Пекаря нигде вокруг и близко не было. У пеонов, которые жили неподалеку, мне совестно было попросить хлеба. Я взял в долг муки и стал вспоминать, что делала мать, когда замешивала тесто. Она заквашивала его в подойнике. Это я знал. Поэтому я налил в кастрюлю воды, запустил туда закваску, взятую у соседа, и оставил до следующего дня, пока все это загустеет. Утром в кастрюле оказалась только мутная вода.
«Наверное, я туда налил чересчур много воды», — сказал я себе и стал сыпать в кастрюлю муку. Но потом мне показалось это густым, я снова добавил воды, затем немного отлил на землю и подсыпал еще муки. После этого слепил из теста шесть хлебцев и пошел делать печь. Утоптав глину, я выкопал в ней яму в полметра глубиной, а вокруг нее соорудил нечто вроде печки. Хлебы тем временем хорошо подошли, только не вверх, а в стороны. Я разрезал их, и вместо шести хлебов у меня стало двенадцать. Я положил в мою печь ветвей альгарробо, разжег, посадил хлебцы на горячую золу и угли и стал ждать. Я был доволен, что они подрумяниваются, а когда мне показалось, что с боков они уже начинают подгорать, я ткнул в один из них веточкой. Под коркой оказалась жидкая каша.
«Наверное, слабый огонь, — подумал я, — подложу-ка еще поленьев. А если хлебы с боков подгорят, соскребу горелое и съем хоть то, что останется». Побежал я за щепоткой соли, а когда через минуту вернулся, хлебцы мои уже огнем горели. Я выгреб палкой лишь несколько почерневших углей.
Штефа вдруг рассмеялся.
— Сейчас это кажется смешным. А тогда? Я сидел голодный у костра, а по щекам у меня слезы текли градом.
«Очень тебе это было нужно? — мучили меня разные мысли. — Разве поверят, если об этом написать домой? Сейчас, наверное, в Лужицах воскресенье — о календаре в этой глуши я и понятия не имел, — ребята одеты по-праздничному, все веселятся, девчата танцуют с парнями, глаза у них так и сияют. Вспоминает ли кто-нибудь из них о Штефе? Мучает ли мою зазнобу совесть за то, что прогнала меня за океан? Дома, наверное, думают: «Штефа там живет припеваючи, скоро обзаведется в Аргентине семьей и вернется миллионером». Эх, знали бы они…»
Штефа вдруг встал, подошел к окну, за которым уже было совсем темно, и запрокинул голову, глядя на звезды.
«За можем ми руже квитла…» — неожиданно запел он. В его голосе звучала боль и тоска.
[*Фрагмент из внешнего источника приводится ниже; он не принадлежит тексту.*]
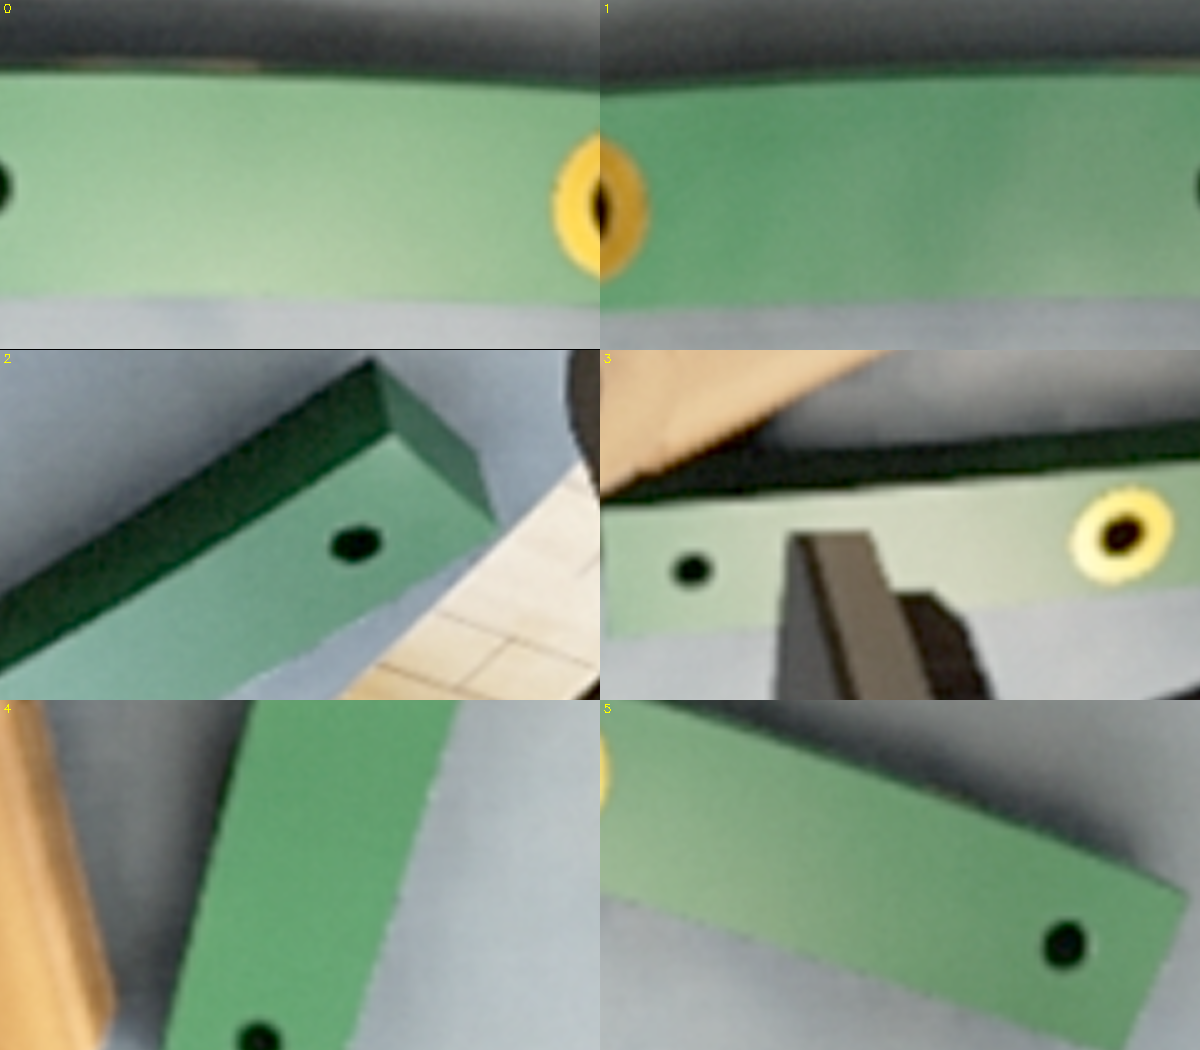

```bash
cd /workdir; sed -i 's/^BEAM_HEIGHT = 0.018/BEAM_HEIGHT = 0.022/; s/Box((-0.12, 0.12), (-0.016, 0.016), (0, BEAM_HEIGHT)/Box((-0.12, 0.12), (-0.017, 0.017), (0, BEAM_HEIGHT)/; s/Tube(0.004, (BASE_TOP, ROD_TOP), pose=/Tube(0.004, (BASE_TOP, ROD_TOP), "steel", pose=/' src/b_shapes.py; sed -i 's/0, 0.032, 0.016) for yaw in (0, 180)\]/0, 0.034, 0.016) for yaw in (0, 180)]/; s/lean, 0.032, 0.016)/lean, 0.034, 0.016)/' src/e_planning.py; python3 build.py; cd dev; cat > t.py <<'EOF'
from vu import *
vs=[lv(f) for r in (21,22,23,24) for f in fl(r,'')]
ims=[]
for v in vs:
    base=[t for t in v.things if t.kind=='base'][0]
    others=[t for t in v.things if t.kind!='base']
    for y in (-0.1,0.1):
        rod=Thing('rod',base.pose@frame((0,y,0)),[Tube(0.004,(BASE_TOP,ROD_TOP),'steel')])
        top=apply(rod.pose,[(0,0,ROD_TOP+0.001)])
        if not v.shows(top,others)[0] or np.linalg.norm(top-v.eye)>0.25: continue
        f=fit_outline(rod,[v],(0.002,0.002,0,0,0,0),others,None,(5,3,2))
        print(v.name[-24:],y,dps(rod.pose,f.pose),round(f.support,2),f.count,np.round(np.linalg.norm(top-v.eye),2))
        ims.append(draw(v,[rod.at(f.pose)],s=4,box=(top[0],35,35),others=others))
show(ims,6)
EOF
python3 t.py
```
— Поют у нас еще эту песенку? — спросил он, медленно оборачиваясь. — Сколько раз я пел ее, когда оставался в этой глуши совершенно один, и всегда мне вспоминался лужицкий вокзал с ребятами, оркестр и топот танцующих на платформе. Боже, боже, увижу ли я это еще хоть раз на старости лет?
Тягостные воспоминания снова вернули Штефу в окружавшую Аньятужью пампу, заросшую тернистым виналом и колючками.
— Известное дело, гринго за все платит втридорога, — сказал он минуту спустя. — Я пришел к каменщикам, среди них было много итальянцев. Они мне сказали, что я буду исполнять обязанности medio oficial. Я в то время знал из кастижьё едва десять слов и поэтому подумал: «Меня здесь уважают за то, что я тоже из Европы, буду, наверное, работать где-нибудь в канцелярии, у какого-либо чиновника, официала». Но я просчитался. Официалом у этих испанцев называется помощник, поденщик. А мне предстояло быть даже не поденщиком, а чем-то средним между начинающим рабочим и подмастерьем. Я был у них подносчиком. Однако я утешал себя тем, что так вечно продолжаться не будет, и старался изо всех сил.